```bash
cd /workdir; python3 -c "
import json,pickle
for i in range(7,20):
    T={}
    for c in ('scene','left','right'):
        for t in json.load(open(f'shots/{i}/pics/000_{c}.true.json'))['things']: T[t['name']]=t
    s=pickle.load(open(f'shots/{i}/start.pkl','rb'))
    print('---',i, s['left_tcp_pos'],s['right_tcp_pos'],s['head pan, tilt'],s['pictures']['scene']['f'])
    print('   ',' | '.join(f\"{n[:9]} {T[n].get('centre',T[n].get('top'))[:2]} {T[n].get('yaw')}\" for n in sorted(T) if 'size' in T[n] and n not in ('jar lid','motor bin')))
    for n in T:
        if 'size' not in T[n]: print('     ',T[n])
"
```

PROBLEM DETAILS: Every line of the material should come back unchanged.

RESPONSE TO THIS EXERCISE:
```bash
cd /workdir; python3 -c "
import json,pickle
for i in range(7,20):
    T={}
    for c in ('scene','left','right'):
        for t in json.load(open(f'shots/{i}/pics/000_{c}.true.json'))['things']: T[t['name']]=t
    s=pickle.load(open(f'shots/{i}/start.pkl','rb'))
    print('---',i, s['left_tcp_pos'],s['right_tcp_pos'],s['head pan, tilt'],s['pictures']['scene']['f'])
    print('   ',' | '.join(f\"{n[:9]} {T[n].get('centre',T[n].get('top'))[:2]} {T[n].get('yaw')}\" for n in sorted(T) if 'size' in T[n] and n not in ('jar lid','motor bin')))
    for n in T:
        if 'size' not in T[n]: print('     ',T[n])
"
```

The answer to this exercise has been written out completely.